Schools struggle with handling the loss of a student
Similar to most hard questions, the question of how a school should handle the death of a student is one that is as important as it is complicated.
To Evelina Pereira-Webber, a child and adolescent psychotherapist, the response to this question is central to the identity of the institution, as well as the environment it creates in all aspects of learning.
“A school is about life, and the other side of life is death, so if you don’t deal with death you’re really not dealing well with life,” explained Pereira-Webber.
For New Trier, the way in which the death of a student is managed underscores the complexity of each loss and creates a plan based on the many variables that accompany a death.
Tiffany Myers, the social work department chair, emphasized the fact that the response to a tragedy is unique to that tragedy.
“We ask a lot of questions and try to determine what is the most thoughtful and respectful way to work with someone’s passing,” explained Myers.
Myers emphasized, “What it [the course of action] doesn’t depend on is how important that person was. Whether we hang something on the wall or not, they are going to be missed.”
She added that, “there is no uniformity to how the school has handled deaths in the past. I think we try to think about each circumstance individually and be really mindful of all the parts.”
Similar to Myers, Sharon Rosman, the coordinator for school programs and the clinical site coordinator for Willow House, agreed that all losses differ in their variables.
“Every situation is different, every school is different, and every family is different– that must always be taken into account,” Rosman said.
While each situation is unique, both Rosman and Pereira-Webber urged schools to maintain a level of consistency in their response to the loss of a student.
“In the suicide literature, as well as suicide organizations, it is recommended that all school-community deaths be treated the same in terms of how they are memorialized. In other words, however the person dies, whether it’s by suicide, whether it’s by cancer, or by a car accident, they are honored and memorialized in the same types of ways,” Rosman advised.

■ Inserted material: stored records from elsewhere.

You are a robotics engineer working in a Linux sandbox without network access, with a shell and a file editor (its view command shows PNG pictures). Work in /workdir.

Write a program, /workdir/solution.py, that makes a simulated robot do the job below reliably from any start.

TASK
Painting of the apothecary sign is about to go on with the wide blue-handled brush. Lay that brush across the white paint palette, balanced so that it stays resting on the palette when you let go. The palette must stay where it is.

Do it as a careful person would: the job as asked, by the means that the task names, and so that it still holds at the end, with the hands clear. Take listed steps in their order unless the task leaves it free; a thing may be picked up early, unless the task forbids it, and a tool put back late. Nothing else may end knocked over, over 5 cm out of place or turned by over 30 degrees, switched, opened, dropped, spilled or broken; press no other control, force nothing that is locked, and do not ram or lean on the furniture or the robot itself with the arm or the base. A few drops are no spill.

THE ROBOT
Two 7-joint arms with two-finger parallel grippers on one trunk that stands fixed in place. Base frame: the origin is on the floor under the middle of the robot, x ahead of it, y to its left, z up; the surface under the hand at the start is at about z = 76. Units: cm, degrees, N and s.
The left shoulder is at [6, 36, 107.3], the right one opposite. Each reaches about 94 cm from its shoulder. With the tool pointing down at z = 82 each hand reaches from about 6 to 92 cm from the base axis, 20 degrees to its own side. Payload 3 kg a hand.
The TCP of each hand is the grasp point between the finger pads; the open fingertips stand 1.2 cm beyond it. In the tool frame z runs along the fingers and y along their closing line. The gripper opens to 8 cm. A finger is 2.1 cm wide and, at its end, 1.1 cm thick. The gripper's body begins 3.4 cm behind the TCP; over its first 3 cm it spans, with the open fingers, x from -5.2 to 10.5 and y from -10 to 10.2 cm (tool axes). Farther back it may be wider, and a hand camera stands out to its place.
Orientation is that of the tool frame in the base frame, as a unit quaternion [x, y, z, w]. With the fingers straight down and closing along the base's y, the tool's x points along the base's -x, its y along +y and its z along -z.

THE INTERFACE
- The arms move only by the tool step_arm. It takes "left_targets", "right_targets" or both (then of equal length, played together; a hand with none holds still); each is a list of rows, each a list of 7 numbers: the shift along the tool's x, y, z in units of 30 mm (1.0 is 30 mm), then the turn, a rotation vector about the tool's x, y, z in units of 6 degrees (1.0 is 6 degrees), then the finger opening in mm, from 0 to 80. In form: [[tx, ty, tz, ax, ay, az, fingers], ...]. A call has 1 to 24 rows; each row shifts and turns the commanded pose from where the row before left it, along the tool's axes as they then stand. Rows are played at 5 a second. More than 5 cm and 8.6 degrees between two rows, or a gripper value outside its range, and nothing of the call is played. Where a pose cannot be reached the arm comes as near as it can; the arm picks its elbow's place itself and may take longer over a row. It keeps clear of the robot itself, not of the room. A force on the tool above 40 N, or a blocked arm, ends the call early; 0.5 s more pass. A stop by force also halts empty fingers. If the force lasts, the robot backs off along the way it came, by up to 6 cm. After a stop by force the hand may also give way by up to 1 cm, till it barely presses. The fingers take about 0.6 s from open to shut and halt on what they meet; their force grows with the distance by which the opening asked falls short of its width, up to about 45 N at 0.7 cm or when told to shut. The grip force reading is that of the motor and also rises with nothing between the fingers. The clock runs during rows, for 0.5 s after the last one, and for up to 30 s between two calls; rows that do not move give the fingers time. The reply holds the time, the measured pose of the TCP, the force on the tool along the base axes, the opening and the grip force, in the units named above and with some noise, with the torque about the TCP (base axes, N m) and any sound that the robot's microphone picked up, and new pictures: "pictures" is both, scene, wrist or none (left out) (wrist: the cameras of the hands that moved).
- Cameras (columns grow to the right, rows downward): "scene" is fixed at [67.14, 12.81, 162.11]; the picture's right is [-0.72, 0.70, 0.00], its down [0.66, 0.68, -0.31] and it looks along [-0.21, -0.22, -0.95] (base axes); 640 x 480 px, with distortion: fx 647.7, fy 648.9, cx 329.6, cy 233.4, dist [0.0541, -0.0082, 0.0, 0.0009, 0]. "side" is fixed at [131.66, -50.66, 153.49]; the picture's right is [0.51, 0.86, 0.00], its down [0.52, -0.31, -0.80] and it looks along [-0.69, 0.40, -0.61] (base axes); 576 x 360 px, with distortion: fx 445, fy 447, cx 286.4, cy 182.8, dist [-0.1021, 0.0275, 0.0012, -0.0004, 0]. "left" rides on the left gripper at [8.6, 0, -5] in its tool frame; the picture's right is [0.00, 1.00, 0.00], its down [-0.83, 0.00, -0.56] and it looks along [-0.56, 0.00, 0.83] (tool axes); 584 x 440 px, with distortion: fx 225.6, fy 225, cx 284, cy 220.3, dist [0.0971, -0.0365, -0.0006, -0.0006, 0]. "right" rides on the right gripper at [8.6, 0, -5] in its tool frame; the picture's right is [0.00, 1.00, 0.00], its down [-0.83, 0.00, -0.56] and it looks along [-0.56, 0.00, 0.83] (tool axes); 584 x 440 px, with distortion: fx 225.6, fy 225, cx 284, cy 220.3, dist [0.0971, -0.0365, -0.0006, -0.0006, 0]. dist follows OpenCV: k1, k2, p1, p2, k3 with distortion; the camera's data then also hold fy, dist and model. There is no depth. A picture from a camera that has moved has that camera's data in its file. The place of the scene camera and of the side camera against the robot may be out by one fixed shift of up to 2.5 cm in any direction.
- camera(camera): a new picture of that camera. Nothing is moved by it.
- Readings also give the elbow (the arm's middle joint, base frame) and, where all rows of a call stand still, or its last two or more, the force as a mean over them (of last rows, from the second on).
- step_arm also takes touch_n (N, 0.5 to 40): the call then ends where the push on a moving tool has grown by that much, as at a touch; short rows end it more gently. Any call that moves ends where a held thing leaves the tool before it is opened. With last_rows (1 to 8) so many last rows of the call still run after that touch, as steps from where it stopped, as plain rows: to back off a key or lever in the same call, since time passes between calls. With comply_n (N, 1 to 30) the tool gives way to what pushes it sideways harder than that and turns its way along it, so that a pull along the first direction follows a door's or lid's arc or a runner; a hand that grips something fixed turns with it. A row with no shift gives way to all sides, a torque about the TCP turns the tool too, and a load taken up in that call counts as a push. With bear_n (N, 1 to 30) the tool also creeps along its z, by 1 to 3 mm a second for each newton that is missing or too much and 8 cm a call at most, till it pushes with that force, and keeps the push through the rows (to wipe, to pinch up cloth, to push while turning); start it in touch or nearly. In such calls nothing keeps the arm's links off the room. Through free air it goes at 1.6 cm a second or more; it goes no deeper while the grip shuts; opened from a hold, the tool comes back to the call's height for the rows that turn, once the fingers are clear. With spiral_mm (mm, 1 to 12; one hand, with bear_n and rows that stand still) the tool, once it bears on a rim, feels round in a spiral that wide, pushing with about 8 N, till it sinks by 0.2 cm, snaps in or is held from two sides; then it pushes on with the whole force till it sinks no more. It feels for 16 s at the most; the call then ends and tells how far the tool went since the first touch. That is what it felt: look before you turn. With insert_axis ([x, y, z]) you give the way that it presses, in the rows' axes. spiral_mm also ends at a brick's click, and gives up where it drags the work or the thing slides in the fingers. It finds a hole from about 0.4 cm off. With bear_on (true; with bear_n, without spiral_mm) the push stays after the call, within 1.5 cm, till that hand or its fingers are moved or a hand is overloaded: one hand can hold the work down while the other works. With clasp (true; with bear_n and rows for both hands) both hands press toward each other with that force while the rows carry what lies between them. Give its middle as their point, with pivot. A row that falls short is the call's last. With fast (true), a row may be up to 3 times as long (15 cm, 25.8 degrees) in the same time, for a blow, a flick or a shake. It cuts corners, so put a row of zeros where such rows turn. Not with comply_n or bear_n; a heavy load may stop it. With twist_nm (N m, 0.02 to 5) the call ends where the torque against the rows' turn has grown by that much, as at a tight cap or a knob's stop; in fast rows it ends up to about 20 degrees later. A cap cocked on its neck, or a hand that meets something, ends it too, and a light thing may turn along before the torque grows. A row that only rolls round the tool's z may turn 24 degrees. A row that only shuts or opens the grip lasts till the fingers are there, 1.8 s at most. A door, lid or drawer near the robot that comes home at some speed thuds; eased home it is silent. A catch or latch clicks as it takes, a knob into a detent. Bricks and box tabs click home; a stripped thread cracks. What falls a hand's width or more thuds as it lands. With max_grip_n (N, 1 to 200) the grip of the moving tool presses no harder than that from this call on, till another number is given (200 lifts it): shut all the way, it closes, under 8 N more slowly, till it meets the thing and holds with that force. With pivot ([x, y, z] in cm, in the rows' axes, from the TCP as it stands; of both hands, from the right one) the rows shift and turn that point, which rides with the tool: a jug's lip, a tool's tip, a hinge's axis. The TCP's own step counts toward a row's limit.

Pereira-Webber agreed that consistency is crucial, especially in the case of death by suicide, to ensure that some losses are not viewed as greater than others.
“It becomes a situation where if someone dies by suicide they are punished, and people won’t talk,” Pereira-Webber said, referencing the way in which many schools ignore suicide.
One such example of painful inconsistency, Pereira-Webber described, was growing up in a Catholic school where if a student died by suicide they would not be given a mass.
To Pereira-Webber a large part of the inconsistencies with regard to the response to death are based upon fears.
“I think that grown-ups get so scared of the death of a child, that they don’t talk about it, because it is everyone’s biggest fear, it is everyone’s nightmare,” Pereira-Webber said.
Beyond the fear of death itself, Rosman suggests that in part the reluctance to treat deaths equally comes from a fear of contagion.
“Schools may be fearful of romanticizing and glamorizing suicide in their efforts to memorialize someone, so they are often cautious in what they do,” Rosman observed.
Rosman continued, adding that “suicide is very stigmatized in our society, and filled with so much blame and shame, that people often don’t want to talk about it, think about it, or acknowledge it.”
Aside from the way in which deaths are handled in comparison to one another, both Rosman and Pereira-Webber highlighted the importance of a school offering students the opportunity to talk through their feelings surrounding the death.
“It stays with you if you don’t talk about it, and work through it,” stressed Pereira-Webber.
One key aspect of these conversations which is often forgotten is the way in which the teachers and the administration approach talking through the loss.
In an article titled “Confirming Life,” Pereira-Webber wrote “In the aftermath of a loss, a school’s leaders set a tone, and that tone exerts a strong influence on everyone.”
While each professional viewed the ideal response to a loss differently, they each agreed with Rosman in that no death, least of all death by suicide, has a simple answer.
Rossman said, “Suicide deaths are very complicated,” Rossman said. “And it’s often challenging for schools to know exactly how to deal with it.”